Humans too may be hastening the ship's collapse—and have certainly altered its resting place.

Thousands of artifacts have been legally salvaged, for example, and an unknown number of others may have been illegally taken. Ships bearing scientists, filmmakers, and tourists have left modern trash behind. (Read "Titanic Director Films Wreck in 3-D" [2003].)

What's more, ocean explorer Robert Ballard, who led the 1985 rediscovery of the ship, and others have suggested that submersibles might have caused considerable damage to Titanic by landing on or bumping into the ship—which Expedition Titanic will be careful not to do, according to project co-leader David Gallo.

The submersibles will explore around the ship but take all possible precautions not to damage it or become tangled with the wreckage—a danger for both Titanic and the expensive equipment, said Gallo, director of special projects at Woods Hole Oceanographic Institution.

"We're going to be very careful not to touch the ship," he said. "It's like any operation or exploratory surgery: There is always some risk, but we've done everything we can to ensure that we won't in any way alter the site itself."

Expedition Titanic may also uncover solid evidence as to which past damage may have been caused by humans—until now, most such evidence has been anecdotal, Gallo said. The survey will likely identify dive weights, cables, and other modern debris that might eventually be removed.

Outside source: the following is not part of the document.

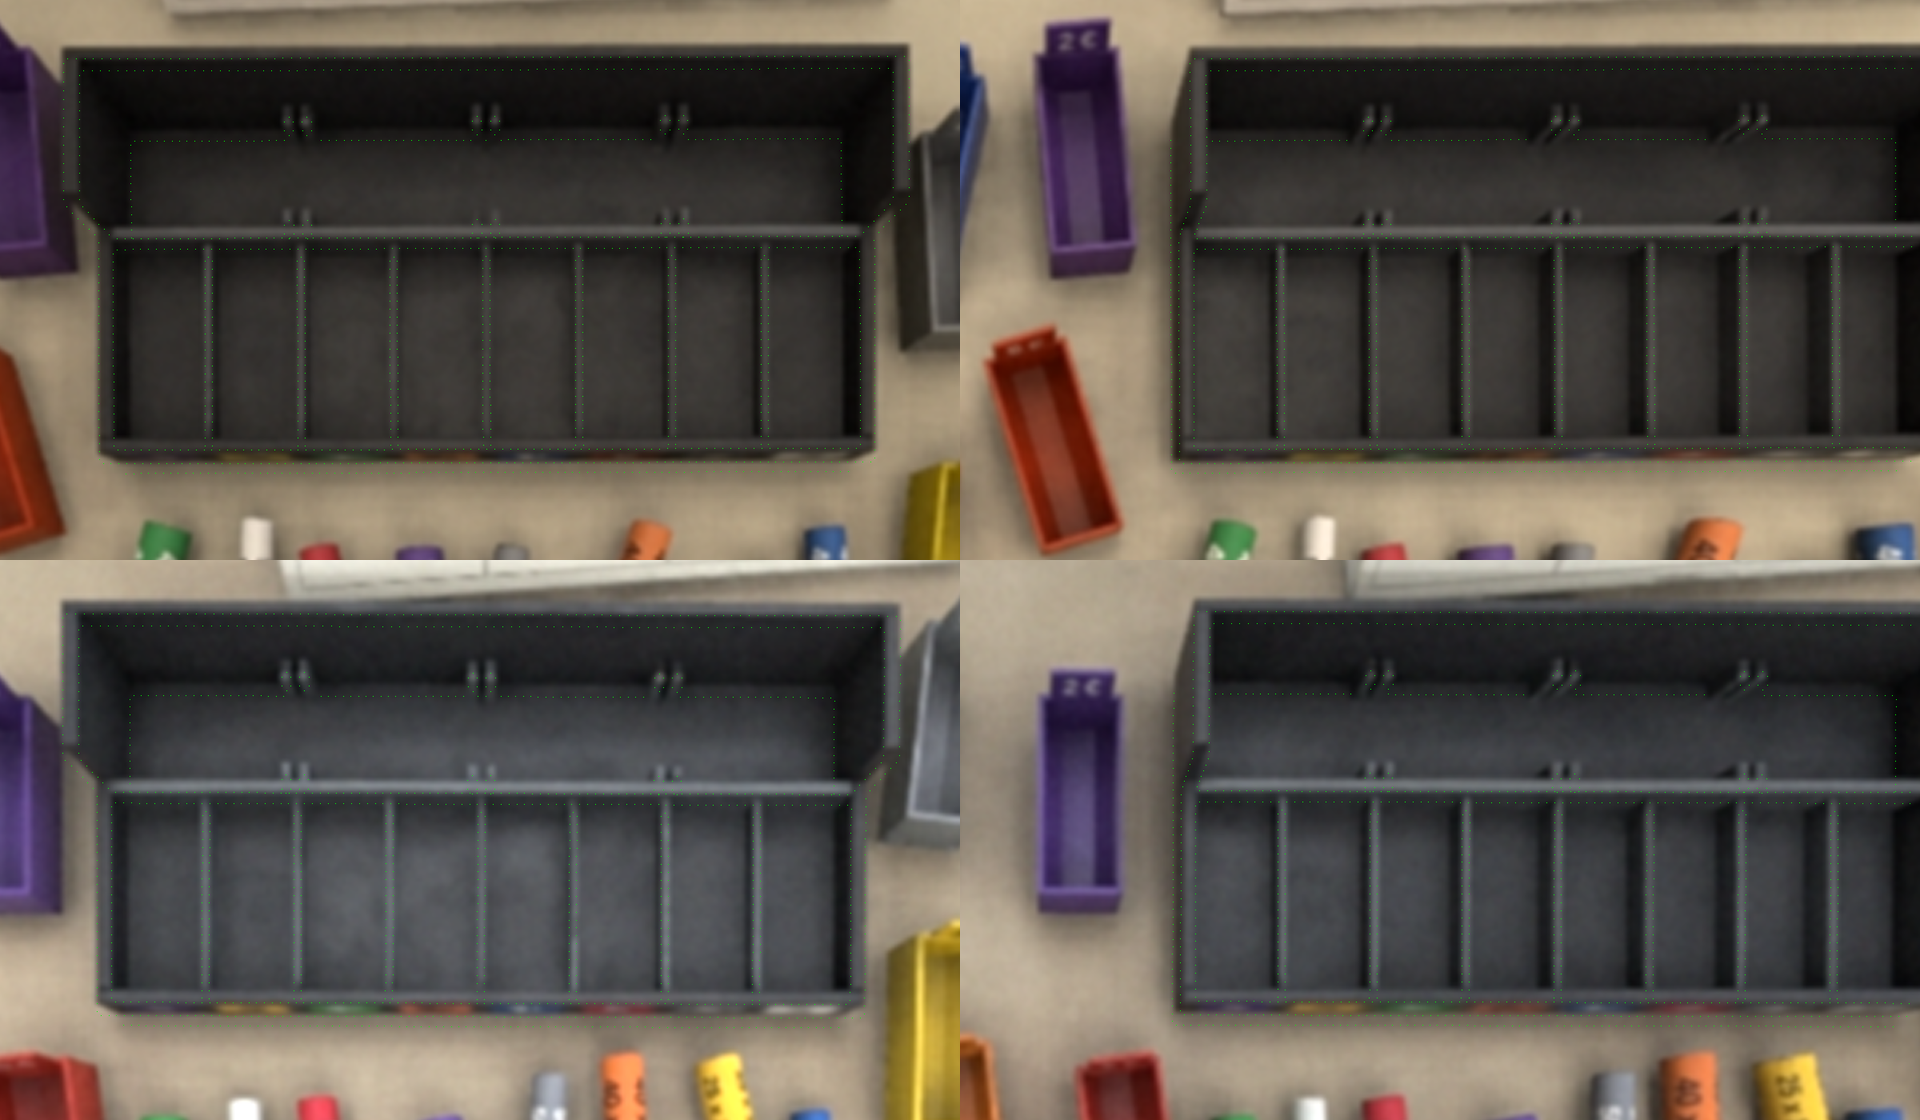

Hard Evidence of Titanic Decay

Expedition Titanic will retrieve hard evidence of corrosion at theTitanic site—steel test platforms that look something like mini-stepladders. First deployed in 1998, the platforms have endured the same destructive conditions as Titanic itself.

Because the scientists know precisely how thick the platforms were at deployment, they allow researchers to gauge exactly how fast metal degrades at the Titanic site. "Basically we look and see how much steel is left on them," Cullimore, the microbiologist, said.

The estimated rate of decay should allow scientists to better predict just how long Titanic will remain fairly intact.

3-D archaeological model


Someday, of course, simulations will be all that's left of the legendary liner.